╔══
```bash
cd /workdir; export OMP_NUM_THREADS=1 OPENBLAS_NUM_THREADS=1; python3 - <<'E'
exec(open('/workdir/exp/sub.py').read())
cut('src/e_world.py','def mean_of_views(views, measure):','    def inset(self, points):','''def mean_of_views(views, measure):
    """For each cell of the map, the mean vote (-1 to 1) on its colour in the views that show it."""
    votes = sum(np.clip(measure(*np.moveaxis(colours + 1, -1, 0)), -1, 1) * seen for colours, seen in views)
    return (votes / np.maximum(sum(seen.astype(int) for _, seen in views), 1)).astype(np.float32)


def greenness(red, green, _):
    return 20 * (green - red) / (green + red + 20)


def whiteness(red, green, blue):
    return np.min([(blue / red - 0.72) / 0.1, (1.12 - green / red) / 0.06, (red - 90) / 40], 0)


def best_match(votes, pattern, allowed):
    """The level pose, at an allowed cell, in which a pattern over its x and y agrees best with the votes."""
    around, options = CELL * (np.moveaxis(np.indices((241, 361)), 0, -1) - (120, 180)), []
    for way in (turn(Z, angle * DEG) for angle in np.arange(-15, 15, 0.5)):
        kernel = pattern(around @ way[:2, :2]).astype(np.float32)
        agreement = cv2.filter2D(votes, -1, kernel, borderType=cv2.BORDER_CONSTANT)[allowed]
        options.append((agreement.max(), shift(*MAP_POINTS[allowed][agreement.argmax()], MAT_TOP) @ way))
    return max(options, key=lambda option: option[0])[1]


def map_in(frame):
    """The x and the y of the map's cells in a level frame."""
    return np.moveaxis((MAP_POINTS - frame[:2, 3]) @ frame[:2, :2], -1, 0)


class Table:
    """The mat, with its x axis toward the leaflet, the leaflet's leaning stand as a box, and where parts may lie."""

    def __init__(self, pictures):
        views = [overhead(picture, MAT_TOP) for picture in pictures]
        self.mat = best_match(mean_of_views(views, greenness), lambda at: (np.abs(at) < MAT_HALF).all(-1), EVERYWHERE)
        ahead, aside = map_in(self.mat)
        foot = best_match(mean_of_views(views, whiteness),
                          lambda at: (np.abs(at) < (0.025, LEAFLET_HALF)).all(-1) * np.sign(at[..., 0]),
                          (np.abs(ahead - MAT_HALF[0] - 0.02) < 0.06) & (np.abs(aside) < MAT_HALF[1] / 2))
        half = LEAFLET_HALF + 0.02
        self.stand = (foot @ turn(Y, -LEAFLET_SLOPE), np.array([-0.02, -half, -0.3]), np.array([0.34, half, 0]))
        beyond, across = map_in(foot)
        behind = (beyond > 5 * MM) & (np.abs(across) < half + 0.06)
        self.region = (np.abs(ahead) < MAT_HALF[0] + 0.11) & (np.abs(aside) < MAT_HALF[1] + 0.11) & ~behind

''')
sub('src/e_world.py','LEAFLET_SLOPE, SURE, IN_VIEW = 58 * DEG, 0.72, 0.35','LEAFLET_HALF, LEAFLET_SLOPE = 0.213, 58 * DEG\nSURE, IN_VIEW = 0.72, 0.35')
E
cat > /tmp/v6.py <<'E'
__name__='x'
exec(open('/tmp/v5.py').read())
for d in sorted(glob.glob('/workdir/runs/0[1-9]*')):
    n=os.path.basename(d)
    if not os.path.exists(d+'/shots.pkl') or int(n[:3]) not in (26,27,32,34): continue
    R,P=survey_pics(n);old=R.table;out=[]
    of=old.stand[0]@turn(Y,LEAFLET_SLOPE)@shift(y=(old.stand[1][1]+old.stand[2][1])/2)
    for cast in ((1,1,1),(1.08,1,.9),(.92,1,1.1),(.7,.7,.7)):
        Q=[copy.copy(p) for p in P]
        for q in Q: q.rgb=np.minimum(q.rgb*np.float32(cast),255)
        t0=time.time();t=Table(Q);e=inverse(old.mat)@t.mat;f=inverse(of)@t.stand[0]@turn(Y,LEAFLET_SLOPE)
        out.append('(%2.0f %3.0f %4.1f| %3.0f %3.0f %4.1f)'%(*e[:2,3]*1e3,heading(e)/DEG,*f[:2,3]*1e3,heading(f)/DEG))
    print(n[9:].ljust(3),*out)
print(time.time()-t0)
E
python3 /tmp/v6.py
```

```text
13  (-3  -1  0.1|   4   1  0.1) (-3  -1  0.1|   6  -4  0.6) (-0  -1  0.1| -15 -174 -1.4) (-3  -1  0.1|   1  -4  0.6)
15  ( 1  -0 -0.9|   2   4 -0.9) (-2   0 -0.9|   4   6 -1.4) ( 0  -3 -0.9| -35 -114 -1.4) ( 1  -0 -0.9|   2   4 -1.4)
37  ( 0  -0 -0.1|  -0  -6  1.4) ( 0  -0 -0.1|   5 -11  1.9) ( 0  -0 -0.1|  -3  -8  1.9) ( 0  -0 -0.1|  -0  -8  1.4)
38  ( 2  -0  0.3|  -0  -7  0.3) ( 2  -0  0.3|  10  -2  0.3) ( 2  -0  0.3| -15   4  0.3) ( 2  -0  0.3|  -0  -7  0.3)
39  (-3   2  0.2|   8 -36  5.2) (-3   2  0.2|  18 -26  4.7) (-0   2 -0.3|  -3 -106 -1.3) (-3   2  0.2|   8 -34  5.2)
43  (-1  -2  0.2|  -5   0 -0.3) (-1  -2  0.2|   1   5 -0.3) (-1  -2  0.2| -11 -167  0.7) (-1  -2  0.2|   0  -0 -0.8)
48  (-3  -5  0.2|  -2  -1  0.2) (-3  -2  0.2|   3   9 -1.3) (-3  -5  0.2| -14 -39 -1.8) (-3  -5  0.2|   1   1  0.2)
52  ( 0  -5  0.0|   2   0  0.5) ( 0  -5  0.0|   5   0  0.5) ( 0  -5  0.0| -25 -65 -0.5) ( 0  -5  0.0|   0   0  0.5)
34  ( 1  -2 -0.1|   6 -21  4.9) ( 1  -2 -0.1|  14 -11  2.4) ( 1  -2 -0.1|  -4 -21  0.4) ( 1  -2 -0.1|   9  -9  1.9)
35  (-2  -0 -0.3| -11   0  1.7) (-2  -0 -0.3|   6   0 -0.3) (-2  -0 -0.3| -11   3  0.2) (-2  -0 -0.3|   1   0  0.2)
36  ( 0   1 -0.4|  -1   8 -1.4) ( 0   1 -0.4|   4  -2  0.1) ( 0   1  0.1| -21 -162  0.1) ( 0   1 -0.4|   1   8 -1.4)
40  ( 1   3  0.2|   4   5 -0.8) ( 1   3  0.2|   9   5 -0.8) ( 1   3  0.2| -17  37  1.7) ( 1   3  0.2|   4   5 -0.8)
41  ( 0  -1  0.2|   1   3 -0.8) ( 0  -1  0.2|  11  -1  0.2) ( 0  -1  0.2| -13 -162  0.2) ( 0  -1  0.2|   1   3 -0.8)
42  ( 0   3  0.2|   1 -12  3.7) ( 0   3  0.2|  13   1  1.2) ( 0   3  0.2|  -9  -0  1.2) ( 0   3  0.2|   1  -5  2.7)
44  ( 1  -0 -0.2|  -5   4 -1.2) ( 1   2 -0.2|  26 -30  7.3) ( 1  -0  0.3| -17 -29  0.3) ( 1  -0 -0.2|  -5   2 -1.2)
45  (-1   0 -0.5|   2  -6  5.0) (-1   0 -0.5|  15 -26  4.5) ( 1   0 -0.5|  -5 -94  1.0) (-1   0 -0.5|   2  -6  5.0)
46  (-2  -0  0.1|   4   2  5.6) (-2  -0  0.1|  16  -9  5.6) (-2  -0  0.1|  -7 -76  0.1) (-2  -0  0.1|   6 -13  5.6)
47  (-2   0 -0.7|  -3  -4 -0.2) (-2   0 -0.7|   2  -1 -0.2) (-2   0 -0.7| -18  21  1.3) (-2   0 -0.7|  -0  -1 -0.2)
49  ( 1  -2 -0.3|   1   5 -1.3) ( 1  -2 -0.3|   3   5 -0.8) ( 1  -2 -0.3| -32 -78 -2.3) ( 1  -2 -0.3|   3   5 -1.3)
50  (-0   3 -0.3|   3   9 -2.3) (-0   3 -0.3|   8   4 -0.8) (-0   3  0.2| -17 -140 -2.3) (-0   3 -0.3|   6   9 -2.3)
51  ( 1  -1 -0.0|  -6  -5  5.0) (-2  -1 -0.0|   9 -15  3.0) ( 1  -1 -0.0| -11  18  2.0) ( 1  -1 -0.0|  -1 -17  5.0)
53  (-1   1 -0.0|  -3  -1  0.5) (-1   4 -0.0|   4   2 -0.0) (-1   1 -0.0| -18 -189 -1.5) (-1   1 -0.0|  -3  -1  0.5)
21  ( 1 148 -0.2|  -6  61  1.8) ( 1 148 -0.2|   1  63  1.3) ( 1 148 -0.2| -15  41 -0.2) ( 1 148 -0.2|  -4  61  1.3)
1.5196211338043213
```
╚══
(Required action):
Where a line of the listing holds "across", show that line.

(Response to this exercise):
        beyond, across = map_in(foot)
        behind = (beyond > 5 * MM) & (np.abs(across) < half + 0.06)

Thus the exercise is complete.